Затруднения оказались и не по вине Сената. Назначен был рекрутский набор со 121 души; по последней ревизии, оказалось 6580715 душ, подлежащих рекрутской повинности, а за исключением 433325 содержащих ландмилицию однодворцев — 6147390 душ, с которого числа надлежало взять рекрут 50804 человека, но, по присланным в комиссариат ведомостям из губернских и воеводских канцелярий, выходило другое число жителей обязанных рекрутскою повинностью, именно 6122185 душ; в Шацкой провинции, например, от ревизора было показано 121359 человек, а от провинциальной канцелярии — 182041. После неоднократных требований Камер-коллегия прислала ведомости о приходе и расходе 1742 года, спрашивая: ведомости других городов в такой же ли точно форме приказано будет оканчивать?
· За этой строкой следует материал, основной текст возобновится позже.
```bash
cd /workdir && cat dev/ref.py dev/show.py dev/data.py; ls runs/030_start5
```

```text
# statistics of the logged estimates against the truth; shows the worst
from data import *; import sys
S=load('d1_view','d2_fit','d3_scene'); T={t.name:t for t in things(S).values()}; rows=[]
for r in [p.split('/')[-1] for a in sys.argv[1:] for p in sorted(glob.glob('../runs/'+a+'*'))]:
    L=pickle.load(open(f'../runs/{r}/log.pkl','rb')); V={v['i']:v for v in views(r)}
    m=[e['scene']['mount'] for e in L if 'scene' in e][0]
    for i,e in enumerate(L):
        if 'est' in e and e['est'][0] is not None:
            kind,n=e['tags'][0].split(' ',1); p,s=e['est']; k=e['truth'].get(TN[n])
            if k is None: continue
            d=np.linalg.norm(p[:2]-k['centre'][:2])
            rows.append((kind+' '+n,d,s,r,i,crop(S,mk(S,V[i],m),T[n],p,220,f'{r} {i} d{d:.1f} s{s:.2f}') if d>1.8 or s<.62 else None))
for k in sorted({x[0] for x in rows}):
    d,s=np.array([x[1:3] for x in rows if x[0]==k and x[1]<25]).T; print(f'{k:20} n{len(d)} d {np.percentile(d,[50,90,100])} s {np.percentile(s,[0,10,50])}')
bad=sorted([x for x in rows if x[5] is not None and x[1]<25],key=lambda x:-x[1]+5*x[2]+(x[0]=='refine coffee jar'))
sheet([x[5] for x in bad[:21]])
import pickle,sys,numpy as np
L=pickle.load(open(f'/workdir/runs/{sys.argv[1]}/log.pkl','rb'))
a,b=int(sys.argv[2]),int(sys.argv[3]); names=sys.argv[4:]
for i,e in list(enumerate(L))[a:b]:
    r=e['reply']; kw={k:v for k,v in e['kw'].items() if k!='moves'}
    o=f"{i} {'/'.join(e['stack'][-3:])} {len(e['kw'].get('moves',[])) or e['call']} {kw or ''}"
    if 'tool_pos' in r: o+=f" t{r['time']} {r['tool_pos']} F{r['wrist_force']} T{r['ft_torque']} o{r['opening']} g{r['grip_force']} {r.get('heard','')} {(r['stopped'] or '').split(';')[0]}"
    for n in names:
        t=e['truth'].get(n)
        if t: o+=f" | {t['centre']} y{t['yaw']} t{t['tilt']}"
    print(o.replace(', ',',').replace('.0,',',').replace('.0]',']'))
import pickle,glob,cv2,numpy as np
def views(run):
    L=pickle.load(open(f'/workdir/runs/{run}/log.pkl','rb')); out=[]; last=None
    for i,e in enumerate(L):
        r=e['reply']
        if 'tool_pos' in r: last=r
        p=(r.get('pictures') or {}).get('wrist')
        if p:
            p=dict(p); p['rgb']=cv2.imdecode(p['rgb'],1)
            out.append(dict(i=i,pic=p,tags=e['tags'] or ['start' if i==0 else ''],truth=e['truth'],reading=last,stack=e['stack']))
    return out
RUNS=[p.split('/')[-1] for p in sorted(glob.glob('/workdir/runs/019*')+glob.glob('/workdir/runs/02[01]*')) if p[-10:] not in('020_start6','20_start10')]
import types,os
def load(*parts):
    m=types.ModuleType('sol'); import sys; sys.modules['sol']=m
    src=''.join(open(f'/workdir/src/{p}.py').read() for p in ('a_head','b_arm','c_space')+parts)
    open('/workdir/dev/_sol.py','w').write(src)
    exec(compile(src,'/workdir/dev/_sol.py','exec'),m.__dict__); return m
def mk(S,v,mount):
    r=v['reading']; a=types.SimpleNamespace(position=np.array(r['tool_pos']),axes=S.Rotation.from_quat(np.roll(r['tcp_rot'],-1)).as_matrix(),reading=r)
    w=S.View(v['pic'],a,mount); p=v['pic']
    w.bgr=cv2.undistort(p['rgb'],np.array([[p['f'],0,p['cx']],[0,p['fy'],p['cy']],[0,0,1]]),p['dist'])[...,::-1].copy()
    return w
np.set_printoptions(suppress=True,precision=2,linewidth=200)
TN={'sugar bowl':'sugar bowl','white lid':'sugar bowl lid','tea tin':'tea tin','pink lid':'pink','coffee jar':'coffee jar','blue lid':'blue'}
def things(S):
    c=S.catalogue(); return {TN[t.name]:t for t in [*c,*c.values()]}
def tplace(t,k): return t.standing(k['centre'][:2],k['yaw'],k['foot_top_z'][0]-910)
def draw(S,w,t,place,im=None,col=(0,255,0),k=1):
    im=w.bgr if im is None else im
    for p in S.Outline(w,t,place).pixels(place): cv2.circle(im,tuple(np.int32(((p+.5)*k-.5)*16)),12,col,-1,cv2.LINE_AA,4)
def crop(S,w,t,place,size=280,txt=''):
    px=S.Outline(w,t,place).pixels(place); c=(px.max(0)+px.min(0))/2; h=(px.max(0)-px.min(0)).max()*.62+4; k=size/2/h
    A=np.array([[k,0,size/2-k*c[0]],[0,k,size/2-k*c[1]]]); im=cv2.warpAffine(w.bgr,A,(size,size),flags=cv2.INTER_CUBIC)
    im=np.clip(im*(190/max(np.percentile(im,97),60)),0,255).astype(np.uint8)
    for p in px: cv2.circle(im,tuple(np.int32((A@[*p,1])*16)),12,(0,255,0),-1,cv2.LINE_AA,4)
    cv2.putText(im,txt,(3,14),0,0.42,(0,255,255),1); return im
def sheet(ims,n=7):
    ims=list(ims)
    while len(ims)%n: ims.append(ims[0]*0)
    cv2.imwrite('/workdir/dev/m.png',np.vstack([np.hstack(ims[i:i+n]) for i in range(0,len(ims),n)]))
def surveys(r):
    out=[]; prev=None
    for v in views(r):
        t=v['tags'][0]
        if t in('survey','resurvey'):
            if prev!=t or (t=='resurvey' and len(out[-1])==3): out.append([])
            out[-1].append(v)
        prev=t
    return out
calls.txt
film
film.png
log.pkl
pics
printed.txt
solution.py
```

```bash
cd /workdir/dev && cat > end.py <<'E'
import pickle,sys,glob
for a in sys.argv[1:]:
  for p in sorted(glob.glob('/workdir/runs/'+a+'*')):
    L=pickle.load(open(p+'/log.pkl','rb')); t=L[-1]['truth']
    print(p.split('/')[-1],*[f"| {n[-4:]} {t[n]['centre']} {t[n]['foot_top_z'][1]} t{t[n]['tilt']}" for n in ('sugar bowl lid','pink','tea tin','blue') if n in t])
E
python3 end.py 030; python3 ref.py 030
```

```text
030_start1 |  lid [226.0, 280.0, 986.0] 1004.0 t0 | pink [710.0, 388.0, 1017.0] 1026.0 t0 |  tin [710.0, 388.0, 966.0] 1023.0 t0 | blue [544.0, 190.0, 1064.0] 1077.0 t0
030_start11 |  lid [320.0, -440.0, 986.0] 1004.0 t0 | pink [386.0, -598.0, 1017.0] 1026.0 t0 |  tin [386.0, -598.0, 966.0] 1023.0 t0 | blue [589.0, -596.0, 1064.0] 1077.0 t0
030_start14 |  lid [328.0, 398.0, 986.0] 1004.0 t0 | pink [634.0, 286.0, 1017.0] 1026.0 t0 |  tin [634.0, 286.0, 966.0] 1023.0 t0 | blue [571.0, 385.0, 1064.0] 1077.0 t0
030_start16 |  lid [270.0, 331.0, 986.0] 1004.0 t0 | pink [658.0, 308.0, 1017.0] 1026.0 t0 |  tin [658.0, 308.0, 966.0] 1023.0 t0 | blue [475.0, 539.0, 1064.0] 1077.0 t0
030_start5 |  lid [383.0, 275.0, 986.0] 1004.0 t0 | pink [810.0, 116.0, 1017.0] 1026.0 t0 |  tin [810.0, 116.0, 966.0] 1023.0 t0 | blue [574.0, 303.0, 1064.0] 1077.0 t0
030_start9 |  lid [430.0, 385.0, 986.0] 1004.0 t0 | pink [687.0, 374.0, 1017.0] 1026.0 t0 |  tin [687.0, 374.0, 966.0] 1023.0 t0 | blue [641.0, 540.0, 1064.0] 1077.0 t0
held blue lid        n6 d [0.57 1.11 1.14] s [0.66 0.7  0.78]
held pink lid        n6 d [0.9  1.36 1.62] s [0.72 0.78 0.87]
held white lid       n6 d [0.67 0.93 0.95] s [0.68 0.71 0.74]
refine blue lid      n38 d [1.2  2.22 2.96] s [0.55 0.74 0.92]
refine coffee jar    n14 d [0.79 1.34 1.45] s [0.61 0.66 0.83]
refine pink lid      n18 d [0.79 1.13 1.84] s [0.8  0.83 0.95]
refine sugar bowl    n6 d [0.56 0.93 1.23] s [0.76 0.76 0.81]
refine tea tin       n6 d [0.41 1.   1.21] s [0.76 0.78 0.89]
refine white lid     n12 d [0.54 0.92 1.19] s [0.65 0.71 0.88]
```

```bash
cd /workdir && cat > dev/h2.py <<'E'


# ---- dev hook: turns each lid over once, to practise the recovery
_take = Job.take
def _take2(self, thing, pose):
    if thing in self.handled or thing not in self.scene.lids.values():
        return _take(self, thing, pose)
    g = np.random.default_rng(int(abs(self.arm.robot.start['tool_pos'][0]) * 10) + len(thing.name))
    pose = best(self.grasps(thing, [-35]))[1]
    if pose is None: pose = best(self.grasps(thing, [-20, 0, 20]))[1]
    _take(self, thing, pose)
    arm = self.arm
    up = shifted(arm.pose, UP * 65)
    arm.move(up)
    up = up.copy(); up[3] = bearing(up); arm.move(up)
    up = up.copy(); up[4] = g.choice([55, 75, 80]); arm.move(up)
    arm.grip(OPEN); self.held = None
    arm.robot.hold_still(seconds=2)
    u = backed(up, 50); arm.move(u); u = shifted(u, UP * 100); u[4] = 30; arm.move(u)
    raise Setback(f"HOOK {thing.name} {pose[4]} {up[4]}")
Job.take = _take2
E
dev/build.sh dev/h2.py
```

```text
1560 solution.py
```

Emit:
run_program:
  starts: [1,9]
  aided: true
В Сенате рассмотрели эту ведомость, сравнили с присланною в 1743 году о сборе и расходе того же, 1742 года и нашли значительное несходство, а как оно явилось, неизвестно: 1) в прежних табелях показано остаточных от 1741 года, кроме остзейских губерний, 832700 рублей, червонных — 12, ефимков счетом 3683, весом три пуда тридцать девять фунтов четыре золотника три четверти, песцов шесть, а по вновь присланным ведомостям, того же остатка написано 620606 рублей; червонных — 11, ефимков весом 14 пуд. 23 фунта 45 золотников да счетом 23, разница — 212093 рубля, червонных один, а ефимков больше 10 пудов 24 фунтов 41 золотника. 2) Окладным сборам написан оклад 2217075 рублей, а по новой ведомости — 2263877 рублей, разница — 46802 рубля. 3) Окладных написано в сборе 1864483 рубля, а по новой ведомости — 1874542 рубля, в приходе, следовательно, показано больше 10059 рублей. 4) По прежней ведомости, написано неокладных в приходе 1242601 рубль, ефимков — 82 пуда 27 фунтов 88 3/4 золотника, а по новой ведомости — 1302408 рублей, ефимков 89 пудов 34 фунта 69 золотников да счетом два ефимка, в приходе показано больше 59807 рублей весом больше на 7 пудов 6 фунтов 76 1/4 золотника да счетом 2 ефимка. 5) В первой ведомости показано в расходе 2430343 рубля, а в новой написано 3252601 рубль, ефимков 99 пудов 16 фунтов 70 золотников, червонных — 11, в расходе, следовательно, показано больше на 822258 рублей, кроме того, ефимки и червонцы. 6) В прежней ведомости показано в остатке от 742 на 743 год 1509441 рубль, червонных 12, ефимков 6 пудов 29 фунтов 92 3/4 золотника да шесть песцов, а по новой — 545137 рублей, ефимков 2 пуда 27 фунтов 94 золотника да счетом 25. Кроме того, один сбор в два месяца разнесен; сборы, идущие в другие места, написаны вместе с доходами Камер-коллегии, например доходы синодального ведомства, также с государственных крестьян четырехгривенные и с купечества подушные, которые отсылаются в комиссариат.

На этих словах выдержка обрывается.